Conversions from MBR to GPT works because of inefficiencies in the MBR partitioning scheme. On an MBR disk, the bulk of the first cylinder of the disk goes unused—only the first sector (which holds the MBR itself) is used. Depending on the disk’s CHS geometry, this first cylinder is likely to be sufficient space to store the GPT header and partition table. Likewise, space is likely to go unused at the end of the disk because the cylinder (as seen by the BIOS and whatever tool originally partitioned the disk) will be incomplete, so the last few sectors will go unused. This leaves space for the backup GPT header and partition table. (Disks partitioned with 1 MiB alignment sometimes leave no gaps at the end of the disk, which can prevent conversion to GPT format—at least, unless you delete or resize the final partition.)
The task of converting MBR to GPT therefore becomes one of extracting the MBR data and stuffing the data into the appropriate GPT locations. Partition start and end points are straightforward to manage, with one important caveat: GPT fdisk ignores the CHS values and uses the LBA values exclusively. This means that the conversion will fail on disks that were partitioned with very old software. If the disk is over 8 GiB in size, though, GPT fdisk should find the data it needs.

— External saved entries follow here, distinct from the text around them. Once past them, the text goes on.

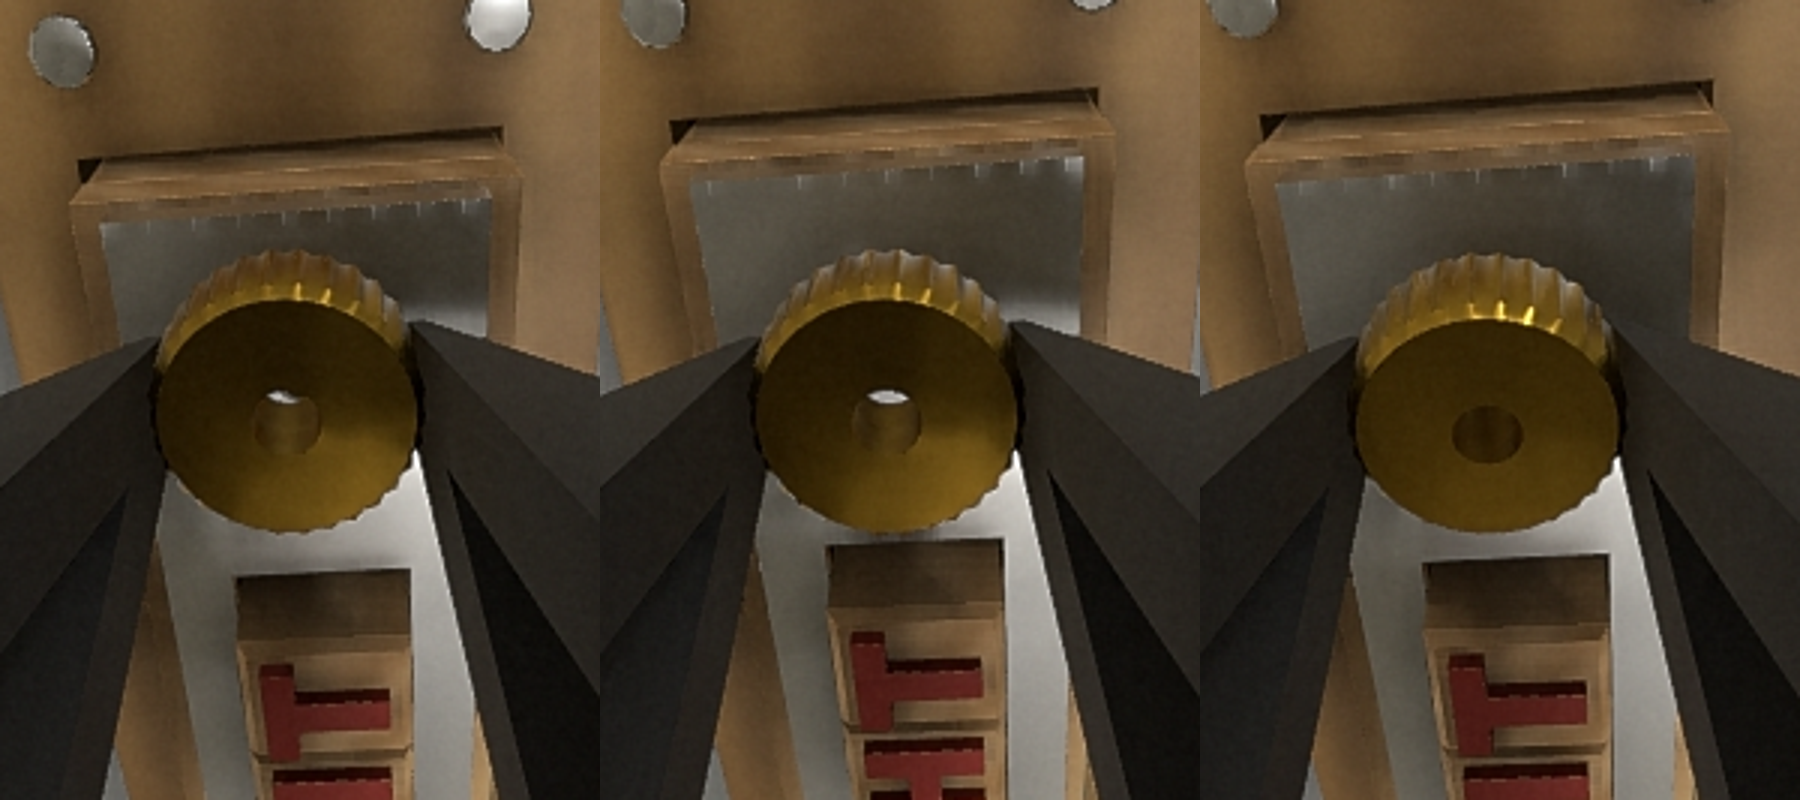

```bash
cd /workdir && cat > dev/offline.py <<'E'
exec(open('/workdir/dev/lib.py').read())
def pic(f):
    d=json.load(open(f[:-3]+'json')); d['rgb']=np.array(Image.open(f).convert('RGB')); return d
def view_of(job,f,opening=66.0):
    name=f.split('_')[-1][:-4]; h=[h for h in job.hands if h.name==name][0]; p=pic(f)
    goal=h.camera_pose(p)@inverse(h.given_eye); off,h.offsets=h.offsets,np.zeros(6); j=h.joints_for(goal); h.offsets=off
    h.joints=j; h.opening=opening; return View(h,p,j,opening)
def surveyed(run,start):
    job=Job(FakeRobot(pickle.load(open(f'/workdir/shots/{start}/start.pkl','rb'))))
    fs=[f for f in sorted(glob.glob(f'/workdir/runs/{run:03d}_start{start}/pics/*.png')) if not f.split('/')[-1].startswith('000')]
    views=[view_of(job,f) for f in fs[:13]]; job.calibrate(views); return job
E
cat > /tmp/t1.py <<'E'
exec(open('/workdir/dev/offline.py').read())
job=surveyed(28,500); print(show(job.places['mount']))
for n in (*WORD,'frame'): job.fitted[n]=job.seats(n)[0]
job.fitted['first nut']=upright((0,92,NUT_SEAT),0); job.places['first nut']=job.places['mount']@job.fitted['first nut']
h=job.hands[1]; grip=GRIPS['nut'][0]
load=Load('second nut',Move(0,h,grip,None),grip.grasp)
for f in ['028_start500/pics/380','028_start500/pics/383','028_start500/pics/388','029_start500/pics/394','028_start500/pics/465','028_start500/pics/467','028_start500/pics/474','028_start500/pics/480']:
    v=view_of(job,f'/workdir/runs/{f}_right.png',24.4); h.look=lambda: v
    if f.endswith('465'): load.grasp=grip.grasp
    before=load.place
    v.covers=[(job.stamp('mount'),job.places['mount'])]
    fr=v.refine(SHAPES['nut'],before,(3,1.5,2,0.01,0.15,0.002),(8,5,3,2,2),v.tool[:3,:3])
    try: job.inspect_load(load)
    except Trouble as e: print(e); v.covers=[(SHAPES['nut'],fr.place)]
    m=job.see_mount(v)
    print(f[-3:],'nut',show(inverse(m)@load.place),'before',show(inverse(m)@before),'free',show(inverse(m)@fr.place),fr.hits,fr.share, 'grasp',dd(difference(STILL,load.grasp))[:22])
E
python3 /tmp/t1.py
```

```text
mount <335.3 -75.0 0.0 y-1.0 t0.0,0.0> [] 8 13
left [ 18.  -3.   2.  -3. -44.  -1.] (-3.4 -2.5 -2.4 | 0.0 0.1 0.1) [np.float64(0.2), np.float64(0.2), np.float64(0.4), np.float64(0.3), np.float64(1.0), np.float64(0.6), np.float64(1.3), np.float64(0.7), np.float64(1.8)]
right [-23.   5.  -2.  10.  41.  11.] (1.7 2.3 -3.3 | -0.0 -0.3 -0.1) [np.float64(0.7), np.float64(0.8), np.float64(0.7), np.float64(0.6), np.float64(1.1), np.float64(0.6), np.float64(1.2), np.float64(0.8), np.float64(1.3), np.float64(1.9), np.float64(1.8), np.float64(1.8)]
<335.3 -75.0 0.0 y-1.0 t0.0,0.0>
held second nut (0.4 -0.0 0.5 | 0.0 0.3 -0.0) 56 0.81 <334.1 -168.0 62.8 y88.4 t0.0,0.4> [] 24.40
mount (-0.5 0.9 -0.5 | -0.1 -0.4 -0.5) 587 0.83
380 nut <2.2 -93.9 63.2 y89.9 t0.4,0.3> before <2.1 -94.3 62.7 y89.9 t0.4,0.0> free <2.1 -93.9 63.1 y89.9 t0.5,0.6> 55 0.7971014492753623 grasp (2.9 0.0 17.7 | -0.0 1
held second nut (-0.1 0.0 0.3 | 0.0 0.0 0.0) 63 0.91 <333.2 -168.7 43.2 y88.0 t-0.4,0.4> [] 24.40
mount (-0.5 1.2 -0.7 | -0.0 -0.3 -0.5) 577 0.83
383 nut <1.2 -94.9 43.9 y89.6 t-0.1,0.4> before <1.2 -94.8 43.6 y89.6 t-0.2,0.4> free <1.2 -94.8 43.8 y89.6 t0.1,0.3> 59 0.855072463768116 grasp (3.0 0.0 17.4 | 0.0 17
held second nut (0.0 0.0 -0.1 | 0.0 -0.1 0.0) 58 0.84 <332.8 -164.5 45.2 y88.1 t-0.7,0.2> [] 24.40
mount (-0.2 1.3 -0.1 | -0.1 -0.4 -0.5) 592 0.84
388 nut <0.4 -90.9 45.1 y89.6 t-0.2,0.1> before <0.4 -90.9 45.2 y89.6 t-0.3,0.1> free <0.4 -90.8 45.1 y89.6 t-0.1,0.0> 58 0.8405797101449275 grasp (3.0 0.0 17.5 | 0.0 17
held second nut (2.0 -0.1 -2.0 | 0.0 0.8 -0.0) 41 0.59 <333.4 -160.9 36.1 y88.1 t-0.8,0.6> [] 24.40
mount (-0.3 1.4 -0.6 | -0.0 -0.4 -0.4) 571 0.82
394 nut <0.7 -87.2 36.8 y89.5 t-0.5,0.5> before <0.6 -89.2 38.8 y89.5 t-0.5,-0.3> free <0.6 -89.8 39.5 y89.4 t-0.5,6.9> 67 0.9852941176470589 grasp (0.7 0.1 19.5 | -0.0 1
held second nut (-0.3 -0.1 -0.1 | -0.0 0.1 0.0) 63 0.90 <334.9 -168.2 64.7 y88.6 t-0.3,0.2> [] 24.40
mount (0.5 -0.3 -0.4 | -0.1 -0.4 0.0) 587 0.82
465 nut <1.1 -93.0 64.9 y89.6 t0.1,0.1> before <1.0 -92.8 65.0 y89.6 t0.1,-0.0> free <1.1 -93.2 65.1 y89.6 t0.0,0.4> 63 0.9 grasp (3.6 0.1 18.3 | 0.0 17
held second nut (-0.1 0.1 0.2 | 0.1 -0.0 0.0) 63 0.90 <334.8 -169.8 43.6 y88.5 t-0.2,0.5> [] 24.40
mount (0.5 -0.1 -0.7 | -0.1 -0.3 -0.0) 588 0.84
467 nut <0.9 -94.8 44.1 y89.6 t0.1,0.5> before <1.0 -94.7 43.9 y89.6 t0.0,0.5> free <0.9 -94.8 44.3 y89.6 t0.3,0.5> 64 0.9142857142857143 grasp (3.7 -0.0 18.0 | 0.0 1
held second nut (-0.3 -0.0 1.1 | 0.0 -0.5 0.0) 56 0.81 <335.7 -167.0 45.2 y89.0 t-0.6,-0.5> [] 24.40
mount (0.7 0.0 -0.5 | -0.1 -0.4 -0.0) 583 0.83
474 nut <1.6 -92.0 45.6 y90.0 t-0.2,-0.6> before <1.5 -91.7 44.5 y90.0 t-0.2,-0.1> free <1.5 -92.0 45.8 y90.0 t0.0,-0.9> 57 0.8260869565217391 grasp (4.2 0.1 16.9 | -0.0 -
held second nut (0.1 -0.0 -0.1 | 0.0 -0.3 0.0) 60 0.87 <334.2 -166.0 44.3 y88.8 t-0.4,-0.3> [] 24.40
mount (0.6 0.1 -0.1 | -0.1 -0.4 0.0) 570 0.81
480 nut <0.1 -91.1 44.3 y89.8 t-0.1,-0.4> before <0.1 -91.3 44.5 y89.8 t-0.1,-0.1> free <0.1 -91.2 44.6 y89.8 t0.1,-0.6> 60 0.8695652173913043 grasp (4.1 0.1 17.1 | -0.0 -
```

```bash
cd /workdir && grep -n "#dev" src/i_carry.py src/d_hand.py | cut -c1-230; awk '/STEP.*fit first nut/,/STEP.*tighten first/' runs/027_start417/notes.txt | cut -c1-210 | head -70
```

Once the conversion is complete, there will be a series of gaps between partitions. Gaps at the start and end of the partition set will be related to the inefficiencies mentioned earlier that permit the conversion to work. Additional gaps before each partition that used to be a logical partition exist because of inefficiencies in the way logical partitions are allocated. These gaps are likely to be quite small (a few kilobytes), so you’re unlikely to be able to put useful partitions in those spaces. You could resize your partitions with GNU Parted to remove the gaps, but the risks of such an operation outweigh the very small benefits of recovering a few kilobytes of disk space.